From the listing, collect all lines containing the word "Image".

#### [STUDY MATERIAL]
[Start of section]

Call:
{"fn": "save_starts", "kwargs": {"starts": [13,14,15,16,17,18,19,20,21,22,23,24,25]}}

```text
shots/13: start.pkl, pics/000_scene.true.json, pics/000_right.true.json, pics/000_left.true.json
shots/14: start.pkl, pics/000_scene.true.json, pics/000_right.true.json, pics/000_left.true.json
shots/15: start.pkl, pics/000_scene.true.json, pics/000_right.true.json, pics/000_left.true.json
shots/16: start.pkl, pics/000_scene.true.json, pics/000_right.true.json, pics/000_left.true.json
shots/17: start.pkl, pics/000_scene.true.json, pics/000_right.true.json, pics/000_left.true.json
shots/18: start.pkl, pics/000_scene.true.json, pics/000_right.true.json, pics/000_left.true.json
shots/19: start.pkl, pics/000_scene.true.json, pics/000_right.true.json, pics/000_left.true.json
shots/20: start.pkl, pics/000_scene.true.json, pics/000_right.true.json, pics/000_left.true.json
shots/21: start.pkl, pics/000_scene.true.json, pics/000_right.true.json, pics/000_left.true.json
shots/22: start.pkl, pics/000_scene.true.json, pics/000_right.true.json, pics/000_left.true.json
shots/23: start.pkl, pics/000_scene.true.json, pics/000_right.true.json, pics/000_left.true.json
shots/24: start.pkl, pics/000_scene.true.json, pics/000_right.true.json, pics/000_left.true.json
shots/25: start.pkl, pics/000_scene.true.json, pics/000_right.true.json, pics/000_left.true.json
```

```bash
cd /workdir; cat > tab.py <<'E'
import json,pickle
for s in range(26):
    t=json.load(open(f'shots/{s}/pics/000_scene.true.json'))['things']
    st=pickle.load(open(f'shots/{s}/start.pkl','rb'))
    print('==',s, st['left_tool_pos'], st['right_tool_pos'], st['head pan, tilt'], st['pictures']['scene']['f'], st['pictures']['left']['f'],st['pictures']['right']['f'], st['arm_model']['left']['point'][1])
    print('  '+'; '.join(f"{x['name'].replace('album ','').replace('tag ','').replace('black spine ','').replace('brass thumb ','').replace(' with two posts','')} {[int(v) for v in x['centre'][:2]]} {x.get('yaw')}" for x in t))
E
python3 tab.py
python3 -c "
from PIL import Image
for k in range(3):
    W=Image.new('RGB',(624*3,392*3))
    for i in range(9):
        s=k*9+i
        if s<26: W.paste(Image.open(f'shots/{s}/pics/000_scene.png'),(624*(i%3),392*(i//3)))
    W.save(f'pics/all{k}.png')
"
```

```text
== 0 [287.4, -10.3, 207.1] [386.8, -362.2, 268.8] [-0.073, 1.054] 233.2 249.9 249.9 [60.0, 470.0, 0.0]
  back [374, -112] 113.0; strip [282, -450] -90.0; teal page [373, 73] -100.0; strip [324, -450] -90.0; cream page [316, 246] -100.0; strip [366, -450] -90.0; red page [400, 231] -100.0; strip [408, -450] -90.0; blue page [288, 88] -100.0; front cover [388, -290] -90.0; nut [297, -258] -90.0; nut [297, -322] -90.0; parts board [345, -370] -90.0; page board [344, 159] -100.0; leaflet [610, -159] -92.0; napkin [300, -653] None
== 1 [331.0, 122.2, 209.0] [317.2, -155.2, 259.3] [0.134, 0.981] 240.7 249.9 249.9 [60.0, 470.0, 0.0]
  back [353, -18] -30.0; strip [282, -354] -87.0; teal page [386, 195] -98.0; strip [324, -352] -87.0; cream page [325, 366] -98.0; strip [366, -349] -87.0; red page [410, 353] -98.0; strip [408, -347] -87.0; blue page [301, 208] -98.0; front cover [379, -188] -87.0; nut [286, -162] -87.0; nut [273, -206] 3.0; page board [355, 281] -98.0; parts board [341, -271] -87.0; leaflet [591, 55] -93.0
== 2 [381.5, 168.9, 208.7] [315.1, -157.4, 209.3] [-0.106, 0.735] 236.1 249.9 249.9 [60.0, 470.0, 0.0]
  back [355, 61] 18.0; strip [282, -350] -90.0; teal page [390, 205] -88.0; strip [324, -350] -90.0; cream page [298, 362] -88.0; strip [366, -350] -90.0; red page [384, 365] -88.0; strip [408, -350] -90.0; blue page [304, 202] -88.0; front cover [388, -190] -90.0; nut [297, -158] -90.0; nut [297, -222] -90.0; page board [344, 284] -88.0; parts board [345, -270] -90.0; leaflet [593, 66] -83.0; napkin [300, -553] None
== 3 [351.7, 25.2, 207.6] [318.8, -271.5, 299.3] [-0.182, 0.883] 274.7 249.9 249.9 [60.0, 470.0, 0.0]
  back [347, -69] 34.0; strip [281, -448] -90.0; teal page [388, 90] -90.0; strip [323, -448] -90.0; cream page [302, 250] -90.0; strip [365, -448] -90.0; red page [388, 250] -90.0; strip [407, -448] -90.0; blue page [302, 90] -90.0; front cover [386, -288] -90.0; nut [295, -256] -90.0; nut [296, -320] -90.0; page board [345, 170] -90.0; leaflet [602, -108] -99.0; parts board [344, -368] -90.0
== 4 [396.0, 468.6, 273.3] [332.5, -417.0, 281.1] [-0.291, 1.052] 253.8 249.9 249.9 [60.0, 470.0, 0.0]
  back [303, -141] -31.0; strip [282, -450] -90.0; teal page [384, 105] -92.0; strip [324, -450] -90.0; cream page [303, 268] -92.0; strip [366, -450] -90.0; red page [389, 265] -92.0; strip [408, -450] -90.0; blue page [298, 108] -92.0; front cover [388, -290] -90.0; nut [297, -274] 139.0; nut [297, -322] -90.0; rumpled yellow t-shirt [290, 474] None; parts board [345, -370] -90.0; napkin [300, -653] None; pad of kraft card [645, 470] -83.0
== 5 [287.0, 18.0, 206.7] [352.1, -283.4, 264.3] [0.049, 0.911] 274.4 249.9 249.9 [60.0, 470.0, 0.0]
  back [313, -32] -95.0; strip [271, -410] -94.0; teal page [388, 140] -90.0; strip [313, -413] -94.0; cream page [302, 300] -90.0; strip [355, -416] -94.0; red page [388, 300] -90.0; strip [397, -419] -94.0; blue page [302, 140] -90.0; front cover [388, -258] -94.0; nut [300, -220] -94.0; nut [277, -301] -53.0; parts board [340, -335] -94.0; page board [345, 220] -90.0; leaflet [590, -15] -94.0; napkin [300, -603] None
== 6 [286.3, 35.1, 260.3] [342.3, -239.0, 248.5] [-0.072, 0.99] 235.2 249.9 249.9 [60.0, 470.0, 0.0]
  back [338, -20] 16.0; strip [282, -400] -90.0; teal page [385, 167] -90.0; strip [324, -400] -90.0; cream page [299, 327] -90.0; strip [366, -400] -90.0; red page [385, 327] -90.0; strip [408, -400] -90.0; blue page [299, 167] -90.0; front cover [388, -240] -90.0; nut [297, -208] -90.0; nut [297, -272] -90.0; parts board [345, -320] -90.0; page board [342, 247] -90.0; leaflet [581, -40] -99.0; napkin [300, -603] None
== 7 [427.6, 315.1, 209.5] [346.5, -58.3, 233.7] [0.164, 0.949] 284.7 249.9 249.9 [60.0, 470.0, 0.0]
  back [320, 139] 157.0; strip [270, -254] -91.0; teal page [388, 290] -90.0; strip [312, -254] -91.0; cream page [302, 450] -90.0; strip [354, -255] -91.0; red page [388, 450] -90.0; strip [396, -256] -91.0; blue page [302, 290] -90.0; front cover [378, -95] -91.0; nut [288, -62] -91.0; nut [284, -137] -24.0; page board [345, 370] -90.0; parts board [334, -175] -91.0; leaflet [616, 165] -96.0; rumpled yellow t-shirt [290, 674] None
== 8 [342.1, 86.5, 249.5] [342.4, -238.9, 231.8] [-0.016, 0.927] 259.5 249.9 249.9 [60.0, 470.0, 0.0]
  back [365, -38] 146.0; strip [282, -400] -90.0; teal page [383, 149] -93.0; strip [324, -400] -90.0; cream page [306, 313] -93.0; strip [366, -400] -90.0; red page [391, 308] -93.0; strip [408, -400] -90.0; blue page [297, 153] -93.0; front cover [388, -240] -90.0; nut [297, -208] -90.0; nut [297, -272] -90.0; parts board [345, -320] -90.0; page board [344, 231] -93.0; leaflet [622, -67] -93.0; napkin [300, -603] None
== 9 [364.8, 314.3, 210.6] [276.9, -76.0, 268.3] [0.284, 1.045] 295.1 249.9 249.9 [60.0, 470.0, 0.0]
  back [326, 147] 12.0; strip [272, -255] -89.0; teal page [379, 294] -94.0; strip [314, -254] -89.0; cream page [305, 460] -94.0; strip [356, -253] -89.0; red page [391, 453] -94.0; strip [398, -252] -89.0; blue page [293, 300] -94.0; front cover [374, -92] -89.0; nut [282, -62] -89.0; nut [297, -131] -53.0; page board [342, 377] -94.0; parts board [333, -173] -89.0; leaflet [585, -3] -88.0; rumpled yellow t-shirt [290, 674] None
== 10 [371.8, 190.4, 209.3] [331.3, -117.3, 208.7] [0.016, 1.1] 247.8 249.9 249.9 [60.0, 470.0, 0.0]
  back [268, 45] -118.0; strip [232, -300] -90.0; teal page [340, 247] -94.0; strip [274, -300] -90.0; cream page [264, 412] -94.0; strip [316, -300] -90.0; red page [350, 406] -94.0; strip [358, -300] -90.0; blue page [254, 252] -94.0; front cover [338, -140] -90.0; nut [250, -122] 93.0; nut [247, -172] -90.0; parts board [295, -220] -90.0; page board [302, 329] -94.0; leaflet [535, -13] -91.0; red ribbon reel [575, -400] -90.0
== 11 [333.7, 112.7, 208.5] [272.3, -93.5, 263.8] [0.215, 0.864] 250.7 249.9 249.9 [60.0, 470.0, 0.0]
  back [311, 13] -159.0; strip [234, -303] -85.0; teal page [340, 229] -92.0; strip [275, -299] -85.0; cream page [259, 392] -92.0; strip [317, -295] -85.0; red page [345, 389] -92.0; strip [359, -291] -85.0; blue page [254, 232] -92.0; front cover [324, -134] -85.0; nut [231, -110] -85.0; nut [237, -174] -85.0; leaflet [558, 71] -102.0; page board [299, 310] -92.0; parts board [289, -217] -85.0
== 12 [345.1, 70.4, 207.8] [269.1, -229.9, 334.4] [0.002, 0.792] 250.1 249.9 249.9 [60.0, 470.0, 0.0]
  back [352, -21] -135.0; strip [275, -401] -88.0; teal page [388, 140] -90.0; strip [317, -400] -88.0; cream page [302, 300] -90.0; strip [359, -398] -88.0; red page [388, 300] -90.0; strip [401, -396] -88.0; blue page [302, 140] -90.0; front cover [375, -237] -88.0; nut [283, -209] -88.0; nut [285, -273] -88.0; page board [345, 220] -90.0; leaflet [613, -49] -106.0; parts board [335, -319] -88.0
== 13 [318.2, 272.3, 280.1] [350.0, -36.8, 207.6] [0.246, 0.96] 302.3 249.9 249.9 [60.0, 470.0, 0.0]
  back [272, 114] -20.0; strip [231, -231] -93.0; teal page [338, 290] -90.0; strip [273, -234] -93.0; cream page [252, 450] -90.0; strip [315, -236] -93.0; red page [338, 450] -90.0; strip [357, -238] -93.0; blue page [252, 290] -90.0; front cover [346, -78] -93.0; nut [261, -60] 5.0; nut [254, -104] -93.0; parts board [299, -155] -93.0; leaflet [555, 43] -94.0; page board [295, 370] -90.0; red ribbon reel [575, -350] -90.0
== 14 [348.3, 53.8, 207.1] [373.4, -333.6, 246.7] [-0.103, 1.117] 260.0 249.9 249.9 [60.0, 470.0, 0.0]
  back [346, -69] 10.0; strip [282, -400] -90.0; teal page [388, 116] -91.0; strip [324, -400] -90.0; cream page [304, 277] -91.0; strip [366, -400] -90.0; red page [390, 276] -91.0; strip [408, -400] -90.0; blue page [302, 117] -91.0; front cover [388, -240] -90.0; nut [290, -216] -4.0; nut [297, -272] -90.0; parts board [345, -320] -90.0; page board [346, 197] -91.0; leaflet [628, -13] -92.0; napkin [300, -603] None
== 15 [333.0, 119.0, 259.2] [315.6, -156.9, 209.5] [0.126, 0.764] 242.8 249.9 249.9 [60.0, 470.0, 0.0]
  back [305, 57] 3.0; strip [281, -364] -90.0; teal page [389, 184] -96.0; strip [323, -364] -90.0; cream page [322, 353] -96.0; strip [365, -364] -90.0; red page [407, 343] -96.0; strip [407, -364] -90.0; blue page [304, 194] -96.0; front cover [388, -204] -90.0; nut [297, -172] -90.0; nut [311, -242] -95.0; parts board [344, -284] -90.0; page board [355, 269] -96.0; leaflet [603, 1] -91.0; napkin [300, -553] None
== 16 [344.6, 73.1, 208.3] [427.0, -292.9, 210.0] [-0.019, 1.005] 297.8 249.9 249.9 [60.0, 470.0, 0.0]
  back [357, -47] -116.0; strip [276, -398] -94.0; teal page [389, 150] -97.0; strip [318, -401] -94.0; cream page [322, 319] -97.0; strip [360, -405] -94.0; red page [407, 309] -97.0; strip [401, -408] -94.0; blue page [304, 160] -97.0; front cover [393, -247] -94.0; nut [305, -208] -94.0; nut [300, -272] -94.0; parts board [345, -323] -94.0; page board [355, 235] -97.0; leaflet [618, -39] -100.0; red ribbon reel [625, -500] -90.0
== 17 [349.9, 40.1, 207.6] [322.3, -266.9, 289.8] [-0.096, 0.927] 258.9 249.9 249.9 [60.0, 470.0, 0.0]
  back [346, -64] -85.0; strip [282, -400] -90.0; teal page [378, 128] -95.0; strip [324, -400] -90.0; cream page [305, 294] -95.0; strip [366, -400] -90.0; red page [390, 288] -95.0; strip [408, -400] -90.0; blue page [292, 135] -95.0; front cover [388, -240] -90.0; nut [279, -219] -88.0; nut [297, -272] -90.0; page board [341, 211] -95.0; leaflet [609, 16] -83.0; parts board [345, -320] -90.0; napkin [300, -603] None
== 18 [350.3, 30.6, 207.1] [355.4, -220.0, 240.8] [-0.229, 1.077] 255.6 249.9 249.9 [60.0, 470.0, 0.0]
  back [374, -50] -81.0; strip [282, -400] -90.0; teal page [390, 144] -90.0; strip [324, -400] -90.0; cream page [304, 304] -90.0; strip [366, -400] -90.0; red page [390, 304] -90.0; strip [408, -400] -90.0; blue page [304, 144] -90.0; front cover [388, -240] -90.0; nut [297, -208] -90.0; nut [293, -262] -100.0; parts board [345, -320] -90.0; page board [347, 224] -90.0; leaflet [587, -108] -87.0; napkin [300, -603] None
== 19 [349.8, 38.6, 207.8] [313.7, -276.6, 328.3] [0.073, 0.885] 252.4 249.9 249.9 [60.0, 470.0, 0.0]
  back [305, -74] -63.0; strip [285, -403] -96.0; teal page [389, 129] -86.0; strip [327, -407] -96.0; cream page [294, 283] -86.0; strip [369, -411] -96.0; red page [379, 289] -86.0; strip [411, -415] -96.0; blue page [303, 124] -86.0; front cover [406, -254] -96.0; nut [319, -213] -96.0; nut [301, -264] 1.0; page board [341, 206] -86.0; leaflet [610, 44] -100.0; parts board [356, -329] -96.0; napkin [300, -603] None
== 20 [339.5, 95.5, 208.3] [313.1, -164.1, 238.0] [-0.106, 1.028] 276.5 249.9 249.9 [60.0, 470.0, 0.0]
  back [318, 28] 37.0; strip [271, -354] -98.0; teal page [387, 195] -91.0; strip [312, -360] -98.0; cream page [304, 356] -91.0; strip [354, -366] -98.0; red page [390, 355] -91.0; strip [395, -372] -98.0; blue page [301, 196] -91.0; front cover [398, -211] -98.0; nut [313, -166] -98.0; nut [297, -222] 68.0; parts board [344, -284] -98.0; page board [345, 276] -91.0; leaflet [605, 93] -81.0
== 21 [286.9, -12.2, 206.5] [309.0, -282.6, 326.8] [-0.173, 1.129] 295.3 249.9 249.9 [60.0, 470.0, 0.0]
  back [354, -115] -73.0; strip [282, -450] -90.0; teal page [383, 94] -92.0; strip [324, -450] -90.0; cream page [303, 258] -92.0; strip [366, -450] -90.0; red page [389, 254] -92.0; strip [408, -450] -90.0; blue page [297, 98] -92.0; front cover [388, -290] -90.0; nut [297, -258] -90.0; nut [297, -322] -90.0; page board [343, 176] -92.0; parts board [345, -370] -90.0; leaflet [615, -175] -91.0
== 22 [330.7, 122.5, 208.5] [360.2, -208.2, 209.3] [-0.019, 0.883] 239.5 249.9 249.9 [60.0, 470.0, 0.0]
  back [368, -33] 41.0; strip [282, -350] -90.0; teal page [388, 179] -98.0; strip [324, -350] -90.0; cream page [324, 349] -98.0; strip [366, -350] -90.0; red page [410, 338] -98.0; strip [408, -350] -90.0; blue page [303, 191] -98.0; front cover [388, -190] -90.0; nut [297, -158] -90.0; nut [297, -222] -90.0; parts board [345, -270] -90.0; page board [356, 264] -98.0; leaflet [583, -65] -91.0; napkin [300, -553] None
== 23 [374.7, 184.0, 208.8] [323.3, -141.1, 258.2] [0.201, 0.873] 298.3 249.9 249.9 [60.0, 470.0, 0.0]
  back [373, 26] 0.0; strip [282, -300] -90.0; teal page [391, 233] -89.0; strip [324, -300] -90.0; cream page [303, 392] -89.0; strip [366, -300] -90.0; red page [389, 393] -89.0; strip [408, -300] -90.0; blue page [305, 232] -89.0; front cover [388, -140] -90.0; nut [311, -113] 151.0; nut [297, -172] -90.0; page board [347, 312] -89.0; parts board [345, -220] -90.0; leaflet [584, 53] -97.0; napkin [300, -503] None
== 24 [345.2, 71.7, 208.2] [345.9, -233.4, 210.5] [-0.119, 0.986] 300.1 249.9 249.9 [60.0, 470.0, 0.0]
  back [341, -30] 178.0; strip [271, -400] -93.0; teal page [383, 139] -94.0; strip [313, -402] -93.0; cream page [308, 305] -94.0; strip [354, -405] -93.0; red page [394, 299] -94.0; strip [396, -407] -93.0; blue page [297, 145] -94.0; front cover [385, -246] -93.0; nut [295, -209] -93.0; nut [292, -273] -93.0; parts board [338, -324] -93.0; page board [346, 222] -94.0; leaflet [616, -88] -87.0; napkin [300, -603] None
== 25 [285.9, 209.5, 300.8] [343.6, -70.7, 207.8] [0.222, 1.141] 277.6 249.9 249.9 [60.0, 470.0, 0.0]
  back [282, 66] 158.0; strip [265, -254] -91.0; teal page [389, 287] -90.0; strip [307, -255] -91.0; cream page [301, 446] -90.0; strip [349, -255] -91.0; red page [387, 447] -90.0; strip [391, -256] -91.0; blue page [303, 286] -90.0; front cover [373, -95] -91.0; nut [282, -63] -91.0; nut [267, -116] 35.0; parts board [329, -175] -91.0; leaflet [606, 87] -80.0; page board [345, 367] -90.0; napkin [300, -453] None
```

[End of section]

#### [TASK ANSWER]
from PIL import Image
    W=Image.new('RGB',(624*3,392*3))
        if s<26: W.paste(Image.open(f'shots/{s}/pics/000_scene.png'),(624*(i%3),392*(i//3)))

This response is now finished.